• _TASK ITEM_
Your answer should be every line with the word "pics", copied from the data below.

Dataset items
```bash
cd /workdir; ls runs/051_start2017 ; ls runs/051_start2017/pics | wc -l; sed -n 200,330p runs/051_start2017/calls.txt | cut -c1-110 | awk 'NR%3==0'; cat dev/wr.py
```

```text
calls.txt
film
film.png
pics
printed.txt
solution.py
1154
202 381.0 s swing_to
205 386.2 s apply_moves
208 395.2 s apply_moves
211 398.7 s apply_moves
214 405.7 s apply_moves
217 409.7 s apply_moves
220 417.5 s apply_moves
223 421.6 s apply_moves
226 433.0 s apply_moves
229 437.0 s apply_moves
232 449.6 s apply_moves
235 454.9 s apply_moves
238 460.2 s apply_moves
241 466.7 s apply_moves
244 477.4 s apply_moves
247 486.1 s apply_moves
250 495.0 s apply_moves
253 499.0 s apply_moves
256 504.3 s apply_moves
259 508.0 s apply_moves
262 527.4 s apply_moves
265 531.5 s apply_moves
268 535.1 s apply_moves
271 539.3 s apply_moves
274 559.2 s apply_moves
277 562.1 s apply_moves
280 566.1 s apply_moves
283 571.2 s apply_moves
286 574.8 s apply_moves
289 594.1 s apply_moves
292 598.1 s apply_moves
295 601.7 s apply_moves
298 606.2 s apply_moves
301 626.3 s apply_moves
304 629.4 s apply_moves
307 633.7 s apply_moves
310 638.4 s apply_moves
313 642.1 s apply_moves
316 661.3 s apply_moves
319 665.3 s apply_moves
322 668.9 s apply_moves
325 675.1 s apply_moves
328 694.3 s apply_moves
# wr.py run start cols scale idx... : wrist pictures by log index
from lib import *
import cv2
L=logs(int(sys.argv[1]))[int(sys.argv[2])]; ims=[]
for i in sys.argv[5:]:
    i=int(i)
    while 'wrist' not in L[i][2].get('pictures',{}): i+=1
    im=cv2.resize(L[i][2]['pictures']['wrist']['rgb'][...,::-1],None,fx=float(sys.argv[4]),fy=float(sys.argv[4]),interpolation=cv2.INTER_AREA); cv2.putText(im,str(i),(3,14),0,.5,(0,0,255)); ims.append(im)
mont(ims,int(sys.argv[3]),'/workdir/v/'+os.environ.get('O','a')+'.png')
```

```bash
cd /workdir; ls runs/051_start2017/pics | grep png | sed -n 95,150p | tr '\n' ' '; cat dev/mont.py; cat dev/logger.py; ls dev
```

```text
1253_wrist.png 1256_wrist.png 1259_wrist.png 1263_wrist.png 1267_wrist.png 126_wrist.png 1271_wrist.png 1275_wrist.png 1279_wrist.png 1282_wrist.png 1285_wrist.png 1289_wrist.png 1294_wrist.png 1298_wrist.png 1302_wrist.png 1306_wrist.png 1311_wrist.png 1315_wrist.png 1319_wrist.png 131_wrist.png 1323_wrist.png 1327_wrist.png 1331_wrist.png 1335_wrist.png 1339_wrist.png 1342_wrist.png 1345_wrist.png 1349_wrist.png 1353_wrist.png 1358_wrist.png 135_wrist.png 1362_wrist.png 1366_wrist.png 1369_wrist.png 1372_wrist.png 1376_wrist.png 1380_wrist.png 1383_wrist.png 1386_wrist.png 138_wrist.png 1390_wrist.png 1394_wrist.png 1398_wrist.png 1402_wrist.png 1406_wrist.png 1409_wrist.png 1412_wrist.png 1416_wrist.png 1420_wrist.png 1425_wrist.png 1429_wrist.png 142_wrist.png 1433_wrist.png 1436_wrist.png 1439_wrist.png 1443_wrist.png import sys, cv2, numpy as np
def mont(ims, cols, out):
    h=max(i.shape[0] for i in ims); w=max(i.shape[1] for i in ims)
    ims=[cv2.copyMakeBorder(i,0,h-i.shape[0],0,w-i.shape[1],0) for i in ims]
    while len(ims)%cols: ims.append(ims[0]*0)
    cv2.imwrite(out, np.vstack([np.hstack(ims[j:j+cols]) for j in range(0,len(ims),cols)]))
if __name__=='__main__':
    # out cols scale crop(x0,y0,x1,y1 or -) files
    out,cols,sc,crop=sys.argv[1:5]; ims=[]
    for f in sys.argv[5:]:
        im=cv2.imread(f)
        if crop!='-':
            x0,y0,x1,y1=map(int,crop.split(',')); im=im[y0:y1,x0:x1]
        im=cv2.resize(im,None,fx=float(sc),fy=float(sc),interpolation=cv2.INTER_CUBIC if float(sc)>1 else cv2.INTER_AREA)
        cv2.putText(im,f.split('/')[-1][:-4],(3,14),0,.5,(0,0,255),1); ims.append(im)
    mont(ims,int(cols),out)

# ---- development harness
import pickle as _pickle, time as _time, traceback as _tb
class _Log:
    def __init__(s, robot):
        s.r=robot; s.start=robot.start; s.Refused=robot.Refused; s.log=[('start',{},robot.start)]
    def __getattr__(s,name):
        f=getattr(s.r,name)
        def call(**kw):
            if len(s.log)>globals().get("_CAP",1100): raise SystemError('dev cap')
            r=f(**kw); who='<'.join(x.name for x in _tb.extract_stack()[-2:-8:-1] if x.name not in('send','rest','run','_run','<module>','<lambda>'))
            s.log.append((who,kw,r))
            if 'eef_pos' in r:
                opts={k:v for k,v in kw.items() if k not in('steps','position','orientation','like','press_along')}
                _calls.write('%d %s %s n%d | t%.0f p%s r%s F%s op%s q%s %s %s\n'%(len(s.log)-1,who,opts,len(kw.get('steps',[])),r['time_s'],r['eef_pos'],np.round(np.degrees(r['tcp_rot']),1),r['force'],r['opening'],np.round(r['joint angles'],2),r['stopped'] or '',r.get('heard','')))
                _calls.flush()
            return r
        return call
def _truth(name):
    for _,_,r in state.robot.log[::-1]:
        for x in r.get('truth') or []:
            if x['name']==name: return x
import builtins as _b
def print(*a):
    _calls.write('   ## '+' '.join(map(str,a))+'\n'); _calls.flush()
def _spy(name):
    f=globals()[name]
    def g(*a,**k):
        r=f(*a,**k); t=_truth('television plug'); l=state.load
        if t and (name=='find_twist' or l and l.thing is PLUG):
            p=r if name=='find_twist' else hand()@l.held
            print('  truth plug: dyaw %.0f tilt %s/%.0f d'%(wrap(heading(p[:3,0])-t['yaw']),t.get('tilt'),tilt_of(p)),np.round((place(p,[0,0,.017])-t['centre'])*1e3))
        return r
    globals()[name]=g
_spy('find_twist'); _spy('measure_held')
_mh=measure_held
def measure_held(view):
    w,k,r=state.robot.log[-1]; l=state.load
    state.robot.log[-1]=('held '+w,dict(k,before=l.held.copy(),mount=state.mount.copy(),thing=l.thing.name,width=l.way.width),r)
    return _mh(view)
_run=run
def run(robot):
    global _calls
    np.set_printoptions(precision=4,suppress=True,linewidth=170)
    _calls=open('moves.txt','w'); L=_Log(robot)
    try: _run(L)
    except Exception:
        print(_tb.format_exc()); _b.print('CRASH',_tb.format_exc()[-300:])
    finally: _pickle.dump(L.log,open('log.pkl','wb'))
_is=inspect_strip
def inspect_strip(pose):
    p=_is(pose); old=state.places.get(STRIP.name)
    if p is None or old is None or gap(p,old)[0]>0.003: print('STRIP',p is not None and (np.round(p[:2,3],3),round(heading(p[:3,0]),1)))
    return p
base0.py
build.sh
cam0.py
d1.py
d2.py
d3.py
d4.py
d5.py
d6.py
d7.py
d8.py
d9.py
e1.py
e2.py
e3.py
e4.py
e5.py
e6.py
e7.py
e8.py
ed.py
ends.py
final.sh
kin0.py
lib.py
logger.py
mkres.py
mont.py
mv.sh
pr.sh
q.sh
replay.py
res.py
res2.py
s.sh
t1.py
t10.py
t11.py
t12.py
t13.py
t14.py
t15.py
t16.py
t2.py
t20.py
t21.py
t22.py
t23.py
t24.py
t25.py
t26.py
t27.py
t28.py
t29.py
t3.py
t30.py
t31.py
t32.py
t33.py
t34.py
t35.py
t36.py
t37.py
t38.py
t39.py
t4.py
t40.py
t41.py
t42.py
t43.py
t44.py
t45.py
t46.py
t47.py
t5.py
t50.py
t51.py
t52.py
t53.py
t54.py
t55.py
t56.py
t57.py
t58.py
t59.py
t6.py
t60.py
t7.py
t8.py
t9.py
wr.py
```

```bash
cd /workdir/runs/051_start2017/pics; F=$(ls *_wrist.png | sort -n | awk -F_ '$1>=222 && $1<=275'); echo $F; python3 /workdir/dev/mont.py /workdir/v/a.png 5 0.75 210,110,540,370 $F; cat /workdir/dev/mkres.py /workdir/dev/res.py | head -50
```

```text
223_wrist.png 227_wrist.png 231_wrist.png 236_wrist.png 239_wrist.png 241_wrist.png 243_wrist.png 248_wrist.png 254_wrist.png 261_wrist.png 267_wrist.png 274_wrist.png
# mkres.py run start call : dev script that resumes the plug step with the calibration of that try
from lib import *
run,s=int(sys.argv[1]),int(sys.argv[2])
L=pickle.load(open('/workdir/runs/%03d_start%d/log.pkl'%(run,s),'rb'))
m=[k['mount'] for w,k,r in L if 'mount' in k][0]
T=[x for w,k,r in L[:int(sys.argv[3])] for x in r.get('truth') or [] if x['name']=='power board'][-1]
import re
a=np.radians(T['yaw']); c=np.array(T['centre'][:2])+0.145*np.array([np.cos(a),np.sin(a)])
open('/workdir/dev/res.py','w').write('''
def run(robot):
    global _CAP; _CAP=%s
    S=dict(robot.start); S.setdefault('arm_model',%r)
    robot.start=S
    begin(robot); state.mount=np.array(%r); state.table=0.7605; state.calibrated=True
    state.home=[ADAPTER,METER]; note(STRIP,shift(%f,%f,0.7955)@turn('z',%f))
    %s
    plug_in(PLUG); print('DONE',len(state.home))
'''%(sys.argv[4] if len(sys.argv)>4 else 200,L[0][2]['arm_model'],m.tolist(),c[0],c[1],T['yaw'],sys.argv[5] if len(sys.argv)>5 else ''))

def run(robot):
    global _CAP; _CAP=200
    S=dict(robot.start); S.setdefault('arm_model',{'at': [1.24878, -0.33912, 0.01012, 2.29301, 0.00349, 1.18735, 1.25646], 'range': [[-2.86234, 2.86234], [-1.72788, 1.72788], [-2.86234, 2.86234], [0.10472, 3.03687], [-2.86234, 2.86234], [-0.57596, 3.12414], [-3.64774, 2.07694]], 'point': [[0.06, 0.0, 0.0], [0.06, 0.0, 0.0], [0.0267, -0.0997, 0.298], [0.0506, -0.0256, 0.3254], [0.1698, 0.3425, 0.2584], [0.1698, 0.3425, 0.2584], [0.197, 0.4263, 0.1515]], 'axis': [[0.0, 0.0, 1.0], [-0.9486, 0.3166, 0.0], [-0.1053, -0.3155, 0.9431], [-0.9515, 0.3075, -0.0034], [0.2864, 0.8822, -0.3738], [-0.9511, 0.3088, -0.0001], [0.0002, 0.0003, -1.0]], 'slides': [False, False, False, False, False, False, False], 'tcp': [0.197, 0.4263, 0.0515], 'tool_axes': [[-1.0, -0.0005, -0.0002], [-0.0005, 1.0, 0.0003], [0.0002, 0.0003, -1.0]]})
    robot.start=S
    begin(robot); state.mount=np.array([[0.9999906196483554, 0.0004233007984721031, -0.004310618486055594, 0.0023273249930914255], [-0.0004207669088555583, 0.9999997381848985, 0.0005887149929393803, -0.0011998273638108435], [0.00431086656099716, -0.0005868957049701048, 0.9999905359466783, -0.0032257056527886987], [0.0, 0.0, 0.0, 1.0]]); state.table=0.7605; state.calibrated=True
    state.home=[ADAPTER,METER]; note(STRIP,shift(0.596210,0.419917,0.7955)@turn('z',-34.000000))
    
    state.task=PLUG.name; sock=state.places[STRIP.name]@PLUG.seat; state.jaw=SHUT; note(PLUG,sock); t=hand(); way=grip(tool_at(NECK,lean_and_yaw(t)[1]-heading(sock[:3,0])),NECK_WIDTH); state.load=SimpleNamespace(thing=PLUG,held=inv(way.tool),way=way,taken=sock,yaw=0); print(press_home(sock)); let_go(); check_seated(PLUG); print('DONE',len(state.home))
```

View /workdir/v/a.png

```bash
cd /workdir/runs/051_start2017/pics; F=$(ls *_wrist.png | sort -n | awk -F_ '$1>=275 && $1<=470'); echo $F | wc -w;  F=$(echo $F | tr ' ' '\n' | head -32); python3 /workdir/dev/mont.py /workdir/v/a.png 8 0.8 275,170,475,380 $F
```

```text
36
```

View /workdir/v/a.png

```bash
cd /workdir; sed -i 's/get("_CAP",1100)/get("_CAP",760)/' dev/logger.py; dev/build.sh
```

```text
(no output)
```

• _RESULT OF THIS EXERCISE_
cd /workdir; ls runs/051_start2017 ; ls runs/051_start2017/pics | wc -l; sed -n 200,330p runs/051_start2017/calls.txt | cut -c1-110 | awk 'NR%3==0'; cat dev/wr.py
pics
cd /workdir; ls runs/051_start2017/pics | grep png | sed -n 95,150p | tr '\n' ' '; cat dev/mont.py; cat dev/logger.py; ls dev
cd /workdir/runs/051_start2017/pics; F=$(ls *_wrist.png | sort -n | awk -F_ '$1>=222 && $1<=275'); echo $F; python3 /workdir/dev/mont.py /workdir/v/a.png 5 0.75 210,110,540,370 $F; cat /workdir/dev/mkres.py /workdir/dev/res.py | head -50
cd /workdir/runs/051_start2017/pics; F=$(ls *_wrist.png | sort -n | awk -F_ '$1>=275 && $1<=470'); echo $F | wc -w;  F=$(echo $F | tr ' ' '\n' | head -32); python3 /workdir/dev/mont.py /workdir/v/a.png 8 0.8 275,170,475,380 $F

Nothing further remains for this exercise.